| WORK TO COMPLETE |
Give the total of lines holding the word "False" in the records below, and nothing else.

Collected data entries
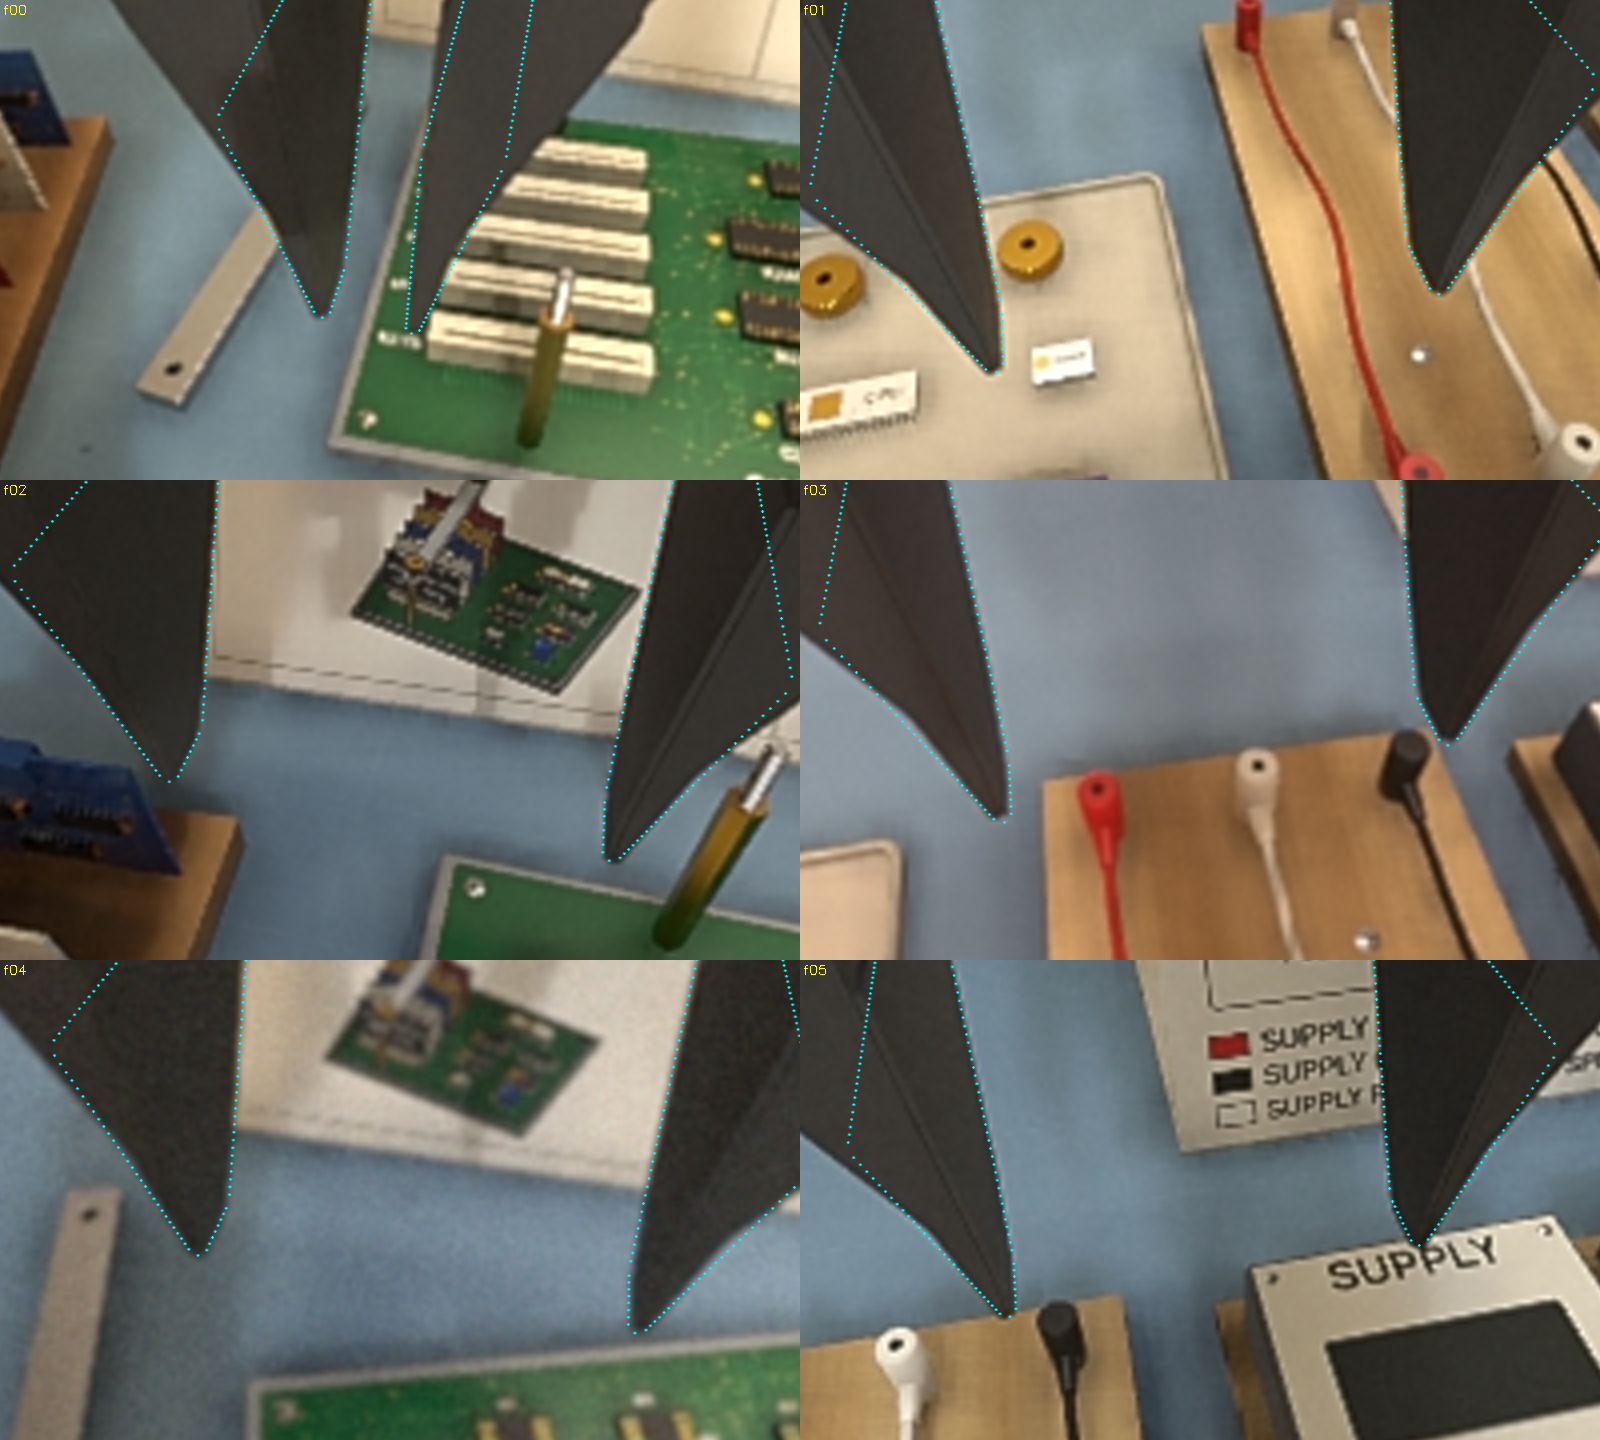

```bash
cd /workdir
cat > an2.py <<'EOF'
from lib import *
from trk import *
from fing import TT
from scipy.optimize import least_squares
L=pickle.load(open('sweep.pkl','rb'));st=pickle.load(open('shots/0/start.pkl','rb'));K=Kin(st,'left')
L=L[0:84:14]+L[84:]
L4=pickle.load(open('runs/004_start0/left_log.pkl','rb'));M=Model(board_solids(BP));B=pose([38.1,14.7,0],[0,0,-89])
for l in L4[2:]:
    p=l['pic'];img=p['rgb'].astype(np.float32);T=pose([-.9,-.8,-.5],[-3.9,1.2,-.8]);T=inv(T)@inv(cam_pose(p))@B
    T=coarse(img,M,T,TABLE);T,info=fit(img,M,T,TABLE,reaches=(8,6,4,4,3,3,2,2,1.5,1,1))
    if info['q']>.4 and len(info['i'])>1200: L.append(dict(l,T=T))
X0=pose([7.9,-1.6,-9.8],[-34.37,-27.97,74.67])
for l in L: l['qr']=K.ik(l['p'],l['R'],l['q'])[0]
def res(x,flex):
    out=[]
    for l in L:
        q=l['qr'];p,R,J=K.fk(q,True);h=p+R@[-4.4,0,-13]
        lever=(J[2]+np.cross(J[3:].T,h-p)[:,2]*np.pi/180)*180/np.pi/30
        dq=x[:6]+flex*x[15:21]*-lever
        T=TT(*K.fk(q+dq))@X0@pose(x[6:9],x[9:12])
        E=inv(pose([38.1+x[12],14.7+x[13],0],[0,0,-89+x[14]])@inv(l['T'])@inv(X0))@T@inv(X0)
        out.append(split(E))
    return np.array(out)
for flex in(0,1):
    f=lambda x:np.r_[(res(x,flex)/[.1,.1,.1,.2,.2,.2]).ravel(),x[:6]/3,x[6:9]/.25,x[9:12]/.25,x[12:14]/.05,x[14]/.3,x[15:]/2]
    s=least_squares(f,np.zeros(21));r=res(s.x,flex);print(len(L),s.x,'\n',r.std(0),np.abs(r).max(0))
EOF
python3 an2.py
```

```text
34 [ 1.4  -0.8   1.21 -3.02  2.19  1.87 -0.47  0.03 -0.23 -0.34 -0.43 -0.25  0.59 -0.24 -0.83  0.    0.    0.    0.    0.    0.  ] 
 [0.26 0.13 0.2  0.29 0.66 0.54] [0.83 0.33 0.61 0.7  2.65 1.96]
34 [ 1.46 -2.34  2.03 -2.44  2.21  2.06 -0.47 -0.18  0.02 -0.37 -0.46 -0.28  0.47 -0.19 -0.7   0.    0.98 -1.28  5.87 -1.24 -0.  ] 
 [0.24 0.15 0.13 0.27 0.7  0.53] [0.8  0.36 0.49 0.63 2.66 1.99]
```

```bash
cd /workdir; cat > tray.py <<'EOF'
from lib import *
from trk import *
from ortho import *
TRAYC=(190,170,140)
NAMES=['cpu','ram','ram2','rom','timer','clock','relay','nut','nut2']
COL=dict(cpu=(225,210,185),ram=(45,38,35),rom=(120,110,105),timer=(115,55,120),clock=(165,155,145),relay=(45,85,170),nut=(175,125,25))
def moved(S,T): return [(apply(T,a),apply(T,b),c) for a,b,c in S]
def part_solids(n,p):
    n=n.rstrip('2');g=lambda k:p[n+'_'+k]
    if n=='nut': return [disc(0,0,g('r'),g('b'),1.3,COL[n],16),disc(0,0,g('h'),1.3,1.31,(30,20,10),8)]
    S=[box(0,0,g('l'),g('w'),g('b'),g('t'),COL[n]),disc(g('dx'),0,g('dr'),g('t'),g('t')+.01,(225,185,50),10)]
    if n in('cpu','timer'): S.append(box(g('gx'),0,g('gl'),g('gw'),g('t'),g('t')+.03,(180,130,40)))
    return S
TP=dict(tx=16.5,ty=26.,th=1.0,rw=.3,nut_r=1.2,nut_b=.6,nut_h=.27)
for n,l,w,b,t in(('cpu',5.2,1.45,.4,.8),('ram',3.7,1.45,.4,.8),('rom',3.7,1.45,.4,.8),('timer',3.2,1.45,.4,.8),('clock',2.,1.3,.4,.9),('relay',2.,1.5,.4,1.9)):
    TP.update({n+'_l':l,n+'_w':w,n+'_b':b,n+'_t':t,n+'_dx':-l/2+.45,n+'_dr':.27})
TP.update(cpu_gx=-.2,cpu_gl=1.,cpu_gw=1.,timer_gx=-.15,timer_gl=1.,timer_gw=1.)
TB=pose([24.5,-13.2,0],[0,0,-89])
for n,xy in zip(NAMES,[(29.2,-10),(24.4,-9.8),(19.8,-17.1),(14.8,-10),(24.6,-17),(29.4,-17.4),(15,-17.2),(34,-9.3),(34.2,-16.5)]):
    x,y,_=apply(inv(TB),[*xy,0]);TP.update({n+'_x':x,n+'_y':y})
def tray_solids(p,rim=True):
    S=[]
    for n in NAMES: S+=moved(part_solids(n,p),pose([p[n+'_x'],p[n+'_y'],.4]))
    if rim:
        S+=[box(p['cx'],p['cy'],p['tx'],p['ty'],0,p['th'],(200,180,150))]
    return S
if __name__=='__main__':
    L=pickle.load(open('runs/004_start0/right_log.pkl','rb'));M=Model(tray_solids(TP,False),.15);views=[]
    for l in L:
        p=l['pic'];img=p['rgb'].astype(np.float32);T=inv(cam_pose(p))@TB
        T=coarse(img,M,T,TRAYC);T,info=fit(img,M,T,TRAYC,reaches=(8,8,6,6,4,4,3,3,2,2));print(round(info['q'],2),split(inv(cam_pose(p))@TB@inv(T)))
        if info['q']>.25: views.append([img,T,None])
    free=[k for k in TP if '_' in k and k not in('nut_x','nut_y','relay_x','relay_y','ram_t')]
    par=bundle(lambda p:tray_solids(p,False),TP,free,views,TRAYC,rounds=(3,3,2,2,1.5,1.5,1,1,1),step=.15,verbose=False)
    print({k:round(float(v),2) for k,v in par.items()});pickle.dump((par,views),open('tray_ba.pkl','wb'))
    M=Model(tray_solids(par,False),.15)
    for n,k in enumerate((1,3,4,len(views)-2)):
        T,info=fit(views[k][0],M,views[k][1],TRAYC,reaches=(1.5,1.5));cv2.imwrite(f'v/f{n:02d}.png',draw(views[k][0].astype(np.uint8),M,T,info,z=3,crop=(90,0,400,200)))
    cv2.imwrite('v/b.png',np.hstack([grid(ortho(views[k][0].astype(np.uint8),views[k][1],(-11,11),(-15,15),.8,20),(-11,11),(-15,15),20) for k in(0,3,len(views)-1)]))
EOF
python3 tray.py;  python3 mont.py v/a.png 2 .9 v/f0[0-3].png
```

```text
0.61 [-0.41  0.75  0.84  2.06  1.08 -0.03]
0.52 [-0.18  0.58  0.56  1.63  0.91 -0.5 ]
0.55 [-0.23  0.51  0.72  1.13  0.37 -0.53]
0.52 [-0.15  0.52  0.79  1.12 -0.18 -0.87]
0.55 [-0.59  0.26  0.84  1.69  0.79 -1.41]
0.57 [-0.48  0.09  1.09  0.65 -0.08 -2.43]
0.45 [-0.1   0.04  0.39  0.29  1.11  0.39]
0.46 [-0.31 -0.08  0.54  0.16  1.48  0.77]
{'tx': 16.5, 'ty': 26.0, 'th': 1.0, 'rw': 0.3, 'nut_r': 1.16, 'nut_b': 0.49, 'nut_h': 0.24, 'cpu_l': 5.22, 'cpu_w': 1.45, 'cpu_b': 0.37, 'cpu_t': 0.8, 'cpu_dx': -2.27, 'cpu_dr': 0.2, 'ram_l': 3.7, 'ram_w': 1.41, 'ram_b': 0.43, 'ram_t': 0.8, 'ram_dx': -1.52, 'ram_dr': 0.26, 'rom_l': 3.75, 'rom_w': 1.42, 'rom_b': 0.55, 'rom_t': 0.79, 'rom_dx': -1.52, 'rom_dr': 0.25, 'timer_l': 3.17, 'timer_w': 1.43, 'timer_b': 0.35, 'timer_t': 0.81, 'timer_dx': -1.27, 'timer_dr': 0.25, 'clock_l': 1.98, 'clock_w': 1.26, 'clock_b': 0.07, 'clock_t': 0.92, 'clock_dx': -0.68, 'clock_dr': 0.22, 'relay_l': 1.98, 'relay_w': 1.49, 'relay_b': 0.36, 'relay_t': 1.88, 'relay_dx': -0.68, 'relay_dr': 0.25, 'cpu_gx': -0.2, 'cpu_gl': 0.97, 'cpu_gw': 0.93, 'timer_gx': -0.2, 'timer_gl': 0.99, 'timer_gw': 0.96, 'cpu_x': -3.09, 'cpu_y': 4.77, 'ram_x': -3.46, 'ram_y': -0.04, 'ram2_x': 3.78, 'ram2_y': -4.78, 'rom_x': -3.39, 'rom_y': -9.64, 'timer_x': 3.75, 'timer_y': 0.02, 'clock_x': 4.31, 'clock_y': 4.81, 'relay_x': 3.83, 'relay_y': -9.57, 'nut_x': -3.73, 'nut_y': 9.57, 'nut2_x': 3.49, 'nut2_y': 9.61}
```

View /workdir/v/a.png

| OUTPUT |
3